Пробыв несколько секунд в глубочайшем трансе, я не заметил того, что М. Т. куда-то незаметно исчезла, затерялась в магазинной толчее. Вполне возможно, что лукавая девушка сбежала от меня, докучливого типа, который еще на Сахалине надоедал ей, а теперь в Москве умудрился найти ее в огромной толпе, — шмыгнула куда-нибудь в сторону… А я был весь в холодном поту, я стоял пошатываясь посреди густого людского потока. Меня толкали, бранили какие-то женщины, с возмущенным видом обходили мою нелепую несчастную фигуру.
Отстраняющую каменную руку судьбы ощутил я на своей груди, и далее мне не было ходу.

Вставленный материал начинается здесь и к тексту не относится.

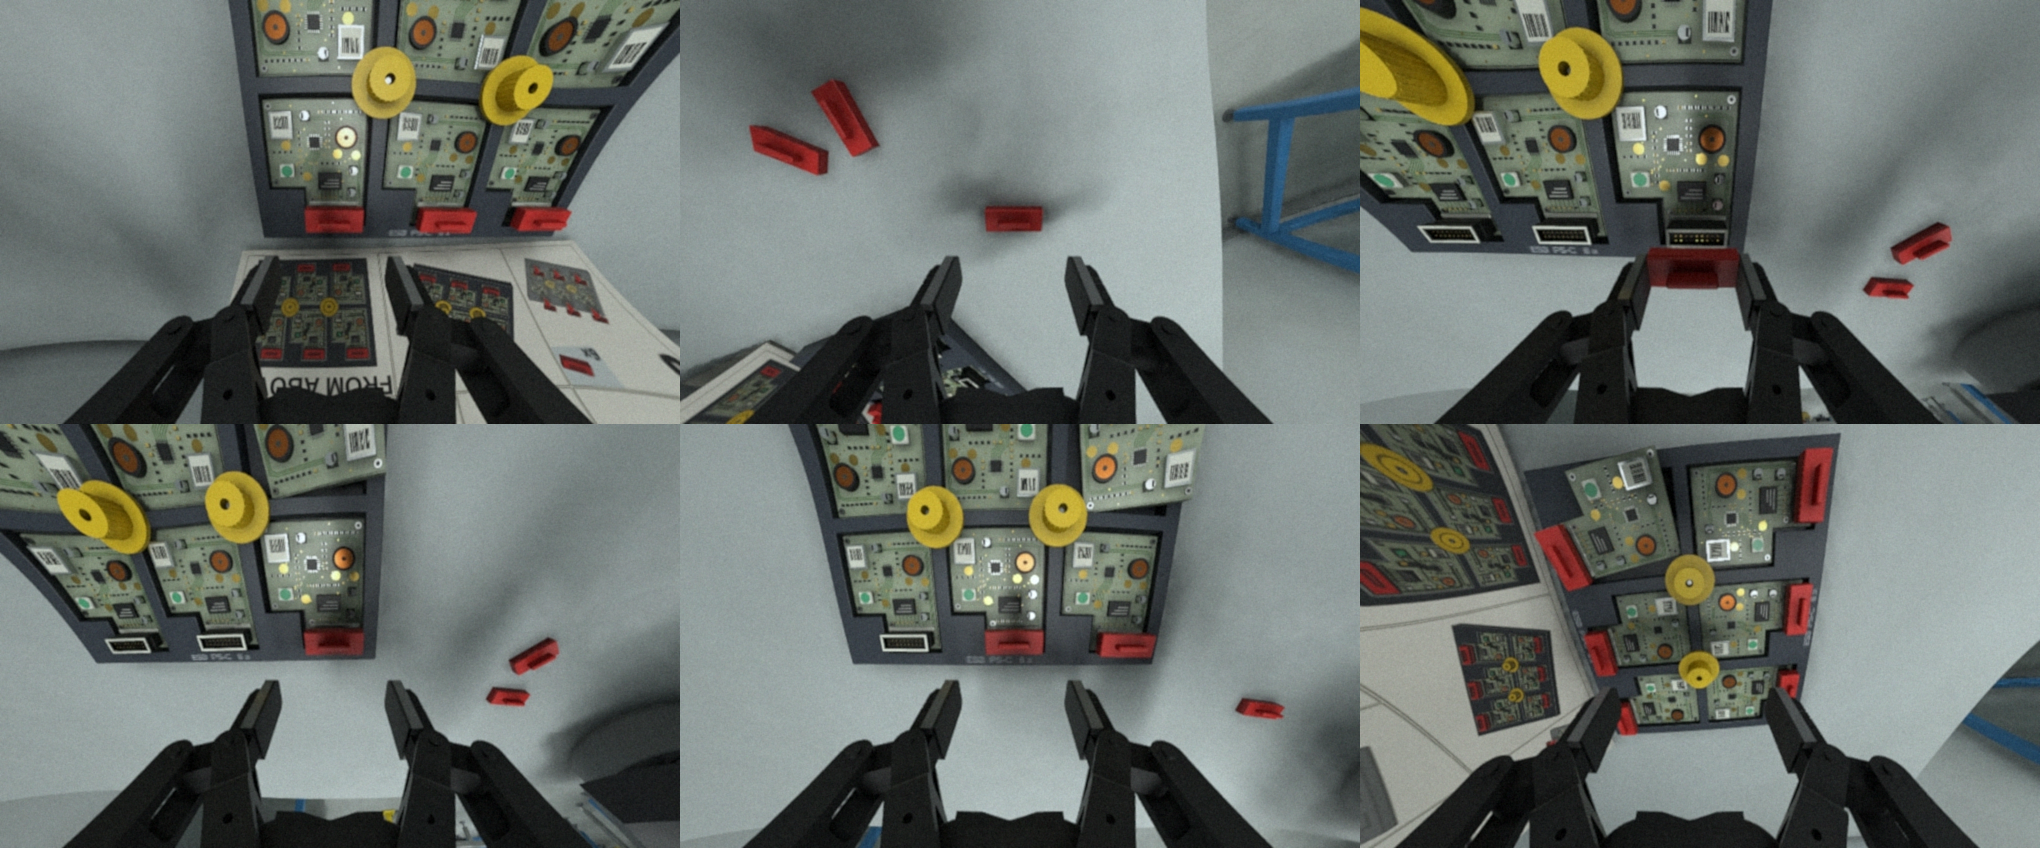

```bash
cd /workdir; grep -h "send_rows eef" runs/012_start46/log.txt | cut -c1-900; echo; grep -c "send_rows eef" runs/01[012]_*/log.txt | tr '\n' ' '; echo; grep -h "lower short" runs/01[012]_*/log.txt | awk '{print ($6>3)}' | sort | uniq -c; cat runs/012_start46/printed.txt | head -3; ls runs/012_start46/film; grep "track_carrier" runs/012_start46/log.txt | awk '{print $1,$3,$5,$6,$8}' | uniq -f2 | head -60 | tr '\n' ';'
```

Я встречусь с нею еще один раз через много лет — на Сахалине.
Передо мною был пыльный, с ободранным асфальтом, невзрачный переулок где-то на окраине Южно-Сахалинска. Серого цвета некрашеные заборы, какой-то жесткий урбанистический пейзаж впереди, черная труба на растяжках — и две женщины, идущие рядом со мной.
Все так и свершилось в точности. Была неказистая улица южносахалинской окраины, на широком перекрестке сухая пыль неслась по асфальту, словно поземка. Две женщины вели меня куда-то, пригласив на чай в дом одной из них.
А только что перед этим я выступал на встрече с рабочими вагоноремонтного завода, которая состоялась прямо в цехе.